We developed and internally validated a nomogram for the early diagnosis of severe MPP associated with PB. Fever duration, NP, LDH, PCT, IL-6, and pleural effusion were included in the nomogram. The proposed nomogram is an easy-to-use tool for diagnosing PB. Internal validation showed that the nomogram had good discriminatory power and calibration. The C-index was 0.900 (0.866–0.934), indicating that the nomogram could be used in large cohorts in clinical practice. Decision curve analysis(DCA) indicated that at a threshold probability of ≥ 14%, the nomogram was more clinically useful in diagnosing PB.
P-trend analysis showed that the OR increased with the increase in PCT, indicating that high PCT increased the risk of developing PB. PCT was clinically useful, underscoring the need to incorporate this variable into this diagnostic model. The contribution of pleural effusion to the nomogram was lower; however, in clinical practice, imaging showed that pleural effusion had a higher predictive ability and clinical value for severe MPP associated with PB, suggesting that pleural effusion could be used as an independent clinical feature in the proposed model.
Fever duration was clinically useful and was longer in the PB group than in the control group (mean: 11.50 [0–32 days] vs. 8.25 [0–18 days]), suggesting that patients with severe MPP with a long fever duration (more than 11 days) are more likely to develop PB.
Bronchial casts may be caused by inflammatory cell infiltration and inflammatory mediators, resulting in congestion, edema, necrosis of the tracheal mucosa, and airway obstruction[13]. IL-6 levels are positively correlated with the severity of MPP[14]. Increased IL-6 levels in the bronchoalveolar lavage fluid in the acute phase of MPP indicate a local inflammatory response in the lungs [15–17]. IL-6 aggravates tissue inflammation by increasing the production of other immune factors [18]. In this study, IL-6 level was higher in the PB group than in the control group (mean: 68.43 [2.86–806.40] pg/ml vs. 20.89 [1.00–318.90] pg/ml), indicating that children with severe MPP and IL-6 levels higher than 68 pg/ml should be monitored for PB.
PB can be secondary to asthma, bronchitis, atelectasis, and pulmonary fibrosis[19] and may develop in healthy children; however, patients with allergies or asthma are at higher risk[20, 21]. PB is caused by influenza viruses, MP, and adenoviruses[22].

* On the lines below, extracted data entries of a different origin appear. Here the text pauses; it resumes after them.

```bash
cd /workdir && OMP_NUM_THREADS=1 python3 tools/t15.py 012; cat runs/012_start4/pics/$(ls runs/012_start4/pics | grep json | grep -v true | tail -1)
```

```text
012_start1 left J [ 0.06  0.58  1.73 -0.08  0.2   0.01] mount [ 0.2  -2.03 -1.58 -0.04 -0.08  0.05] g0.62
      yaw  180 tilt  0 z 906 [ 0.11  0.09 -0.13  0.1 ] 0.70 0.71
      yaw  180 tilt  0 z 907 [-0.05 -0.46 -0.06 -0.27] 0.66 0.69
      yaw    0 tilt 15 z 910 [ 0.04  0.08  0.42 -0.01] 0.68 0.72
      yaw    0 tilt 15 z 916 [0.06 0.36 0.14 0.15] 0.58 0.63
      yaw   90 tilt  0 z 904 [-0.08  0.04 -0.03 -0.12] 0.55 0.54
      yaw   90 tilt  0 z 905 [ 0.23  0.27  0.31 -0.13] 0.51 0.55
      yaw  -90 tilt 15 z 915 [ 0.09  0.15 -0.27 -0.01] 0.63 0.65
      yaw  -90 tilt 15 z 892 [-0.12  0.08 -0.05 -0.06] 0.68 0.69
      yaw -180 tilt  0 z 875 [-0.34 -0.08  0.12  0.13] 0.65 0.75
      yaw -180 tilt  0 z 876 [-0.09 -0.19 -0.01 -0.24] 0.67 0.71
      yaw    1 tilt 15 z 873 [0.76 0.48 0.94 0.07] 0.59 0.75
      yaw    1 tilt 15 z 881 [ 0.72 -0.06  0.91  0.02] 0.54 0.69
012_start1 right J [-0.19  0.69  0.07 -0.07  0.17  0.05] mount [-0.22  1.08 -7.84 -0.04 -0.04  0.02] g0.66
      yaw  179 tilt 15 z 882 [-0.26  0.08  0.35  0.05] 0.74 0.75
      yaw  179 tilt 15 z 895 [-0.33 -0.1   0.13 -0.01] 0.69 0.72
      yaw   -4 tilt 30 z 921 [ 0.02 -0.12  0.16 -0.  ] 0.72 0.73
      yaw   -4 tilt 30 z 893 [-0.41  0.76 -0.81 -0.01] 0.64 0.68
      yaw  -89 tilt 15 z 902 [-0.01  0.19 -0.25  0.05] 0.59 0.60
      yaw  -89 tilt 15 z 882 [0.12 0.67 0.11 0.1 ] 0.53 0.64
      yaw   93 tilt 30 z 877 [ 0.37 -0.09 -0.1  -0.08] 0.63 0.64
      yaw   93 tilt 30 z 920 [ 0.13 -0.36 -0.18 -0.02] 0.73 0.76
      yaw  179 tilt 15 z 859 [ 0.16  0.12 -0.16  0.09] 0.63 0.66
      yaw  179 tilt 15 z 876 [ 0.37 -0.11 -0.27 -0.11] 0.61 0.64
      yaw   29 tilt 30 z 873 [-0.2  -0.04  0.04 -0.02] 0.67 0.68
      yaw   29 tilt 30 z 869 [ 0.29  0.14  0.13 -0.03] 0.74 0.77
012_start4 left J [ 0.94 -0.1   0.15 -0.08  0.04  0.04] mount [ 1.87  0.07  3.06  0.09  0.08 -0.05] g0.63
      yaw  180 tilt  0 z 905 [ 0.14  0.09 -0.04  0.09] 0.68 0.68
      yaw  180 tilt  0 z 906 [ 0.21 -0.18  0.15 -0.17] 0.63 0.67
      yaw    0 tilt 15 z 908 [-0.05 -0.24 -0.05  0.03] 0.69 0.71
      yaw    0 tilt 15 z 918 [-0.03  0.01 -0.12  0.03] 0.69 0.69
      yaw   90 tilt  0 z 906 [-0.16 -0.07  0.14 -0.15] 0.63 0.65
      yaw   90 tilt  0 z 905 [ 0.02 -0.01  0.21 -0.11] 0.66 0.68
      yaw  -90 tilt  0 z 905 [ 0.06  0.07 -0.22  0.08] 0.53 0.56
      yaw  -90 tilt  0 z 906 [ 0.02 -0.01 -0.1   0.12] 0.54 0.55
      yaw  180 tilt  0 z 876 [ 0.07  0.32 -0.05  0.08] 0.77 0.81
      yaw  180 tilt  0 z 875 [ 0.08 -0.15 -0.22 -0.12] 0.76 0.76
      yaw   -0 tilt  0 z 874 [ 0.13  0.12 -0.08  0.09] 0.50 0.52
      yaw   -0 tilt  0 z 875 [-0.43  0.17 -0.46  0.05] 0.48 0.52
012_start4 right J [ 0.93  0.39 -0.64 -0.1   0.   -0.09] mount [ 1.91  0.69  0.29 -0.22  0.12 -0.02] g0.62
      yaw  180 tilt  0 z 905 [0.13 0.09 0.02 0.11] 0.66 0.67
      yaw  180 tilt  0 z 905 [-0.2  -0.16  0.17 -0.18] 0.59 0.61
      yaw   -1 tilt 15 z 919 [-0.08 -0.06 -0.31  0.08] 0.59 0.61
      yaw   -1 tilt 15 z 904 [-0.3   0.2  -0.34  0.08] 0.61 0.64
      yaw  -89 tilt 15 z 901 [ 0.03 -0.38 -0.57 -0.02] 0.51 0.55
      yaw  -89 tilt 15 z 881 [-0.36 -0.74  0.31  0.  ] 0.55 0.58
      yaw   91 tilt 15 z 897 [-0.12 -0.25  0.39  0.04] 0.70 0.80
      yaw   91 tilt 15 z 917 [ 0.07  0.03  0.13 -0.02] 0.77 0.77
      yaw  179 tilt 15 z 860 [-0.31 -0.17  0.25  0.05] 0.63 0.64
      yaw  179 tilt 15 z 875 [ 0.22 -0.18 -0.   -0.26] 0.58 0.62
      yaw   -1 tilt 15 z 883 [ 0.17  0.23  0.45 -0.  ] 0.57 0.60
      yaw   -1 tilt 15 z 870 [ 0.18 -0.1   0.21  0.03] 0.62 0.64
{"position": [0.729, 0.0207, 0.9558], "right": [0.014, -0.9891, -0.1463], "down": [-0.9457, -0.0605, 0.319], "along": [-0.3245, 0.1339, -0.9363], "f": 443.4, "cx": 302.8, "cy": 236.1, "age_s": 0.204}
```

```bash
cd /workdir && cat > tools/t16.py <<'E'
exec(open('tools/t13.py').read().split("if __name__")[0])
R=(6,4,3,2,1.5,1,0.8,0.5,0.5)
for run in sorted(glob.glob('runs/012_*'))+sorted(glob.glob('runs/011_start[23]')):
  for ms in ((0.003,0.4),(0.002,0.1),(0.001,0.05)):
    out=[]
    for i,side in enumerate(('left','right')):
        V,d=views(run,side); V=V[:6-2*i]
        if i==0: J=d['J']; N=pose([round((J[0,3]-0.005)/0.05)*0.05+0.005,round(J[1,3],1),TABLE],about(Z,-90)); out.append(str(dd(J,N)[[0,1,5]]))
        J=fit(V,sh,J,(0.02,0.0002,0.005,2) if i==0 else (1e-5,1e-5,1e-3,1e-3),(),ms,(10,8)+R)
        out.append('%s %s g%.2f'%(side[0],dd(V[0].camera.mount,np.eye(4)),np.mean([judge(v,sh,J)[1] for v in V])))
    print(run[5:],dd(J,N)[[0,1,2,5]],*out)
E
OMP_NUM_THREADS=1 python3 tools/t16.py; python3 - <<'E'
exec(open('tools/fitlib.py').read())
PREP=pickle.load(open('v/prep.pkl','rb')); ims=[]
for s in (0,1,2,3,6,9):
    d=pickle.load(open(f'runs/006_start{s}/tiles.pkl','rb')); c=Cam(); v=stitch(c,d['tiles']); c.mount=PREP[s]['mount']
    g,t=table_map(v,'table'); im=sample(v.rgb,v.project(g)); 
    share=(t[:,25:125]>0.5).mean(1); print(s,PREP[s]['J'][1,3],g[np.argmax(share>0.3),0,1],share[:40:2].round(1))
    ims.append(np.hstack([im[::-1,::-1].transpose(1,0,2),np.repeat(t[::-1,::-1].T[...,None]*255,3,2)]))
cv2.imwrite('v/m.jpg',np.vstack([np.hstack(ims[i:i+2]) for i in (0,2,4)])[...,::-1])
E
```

Bronchial casts are either inflammatory (type 1) or acellular (type 2)[23]. Type 1 casts are characterized by dense fibrin and the infiltration of eosinophils and neutrophils. Type 2 casts are characterized by the presence of mucin with little or no cellular infiltration. Type 2 PB is secondary to congenital cyanotic heart disease, especially after Fontan operation. Bronchial casts may be an unusual response of the pulmonary epithelium to increased pulmonary venous pressure and lymph exudation caused by surgical injury or lymphatic malformation[24]. Most reported cases of PB in China are type 1. The incidence of PB in children who underwent Fontan operation is 4–14%.
A total of 196 cases of PB were diagnosed in this study. Of these, 49 cases were excluded because the etiological agent was not identified (13, 6.60%), pneumonia was caused by pathogens other than MP (7, 3.60%), and MP was associated with other pathogens (29, 14.80%). Among the 196 patients, 147 patients (75%) were infected with MP, and 21 patients (10.71%) were infected with MP and EB virus, indicating that MP, and the mixed infections of MP and EB virus were common in our cohort, contrary to previous studies[25–26].
Using univariate logistic regression analysis and p-trend analysis, ten clinical characteristics more useful for diagnosing PB were selected. An AUC of 0.70–0.79 is considered clinically acceptable, and an AUC ≥ 0.8 is excellent[27, 28]. Therefore, an AUC ≥ 0.70 was chosen to identify diagnostic predictors of PB, and a diagnostic model with six independent clinical characteristics was developed.
The discriminative ability of the two models was assessed. Model 1 included fever duration, NP, and LDH, and model 2 included fever duration, NP, LDH, PCT, IL-6, and pleural effusion. The C-index of models 1 and model 2 was 0.854 (0.816–0.893) and 0.900 (0.866–0.934), respectively. The C-index of model 2 was significantly higher than that of model 1. Using ROC analysis, the difference in AUC between the two models was 0.046 (0.022–0.070) (p < 0.001), suggesting that PCT, IL-6, and pleural effusion were integrated into the nomogram. The net reclassification index(NRI) was 0.1803 (95% CI: 0.0039–0.3567; p = 0.0451), and the integrated discrimination improvement (IDI) was 0.1755 (95% CI: 0.1004–0.2505; p < 0.001). The accuracy of model 2 increased by 17.55%.
This study has limitations. First, the retrospective design may lead to bias. Second, only data from one hospital were analyzed. Therefore, prospective studies with larger cohorts are necessary to validate our model.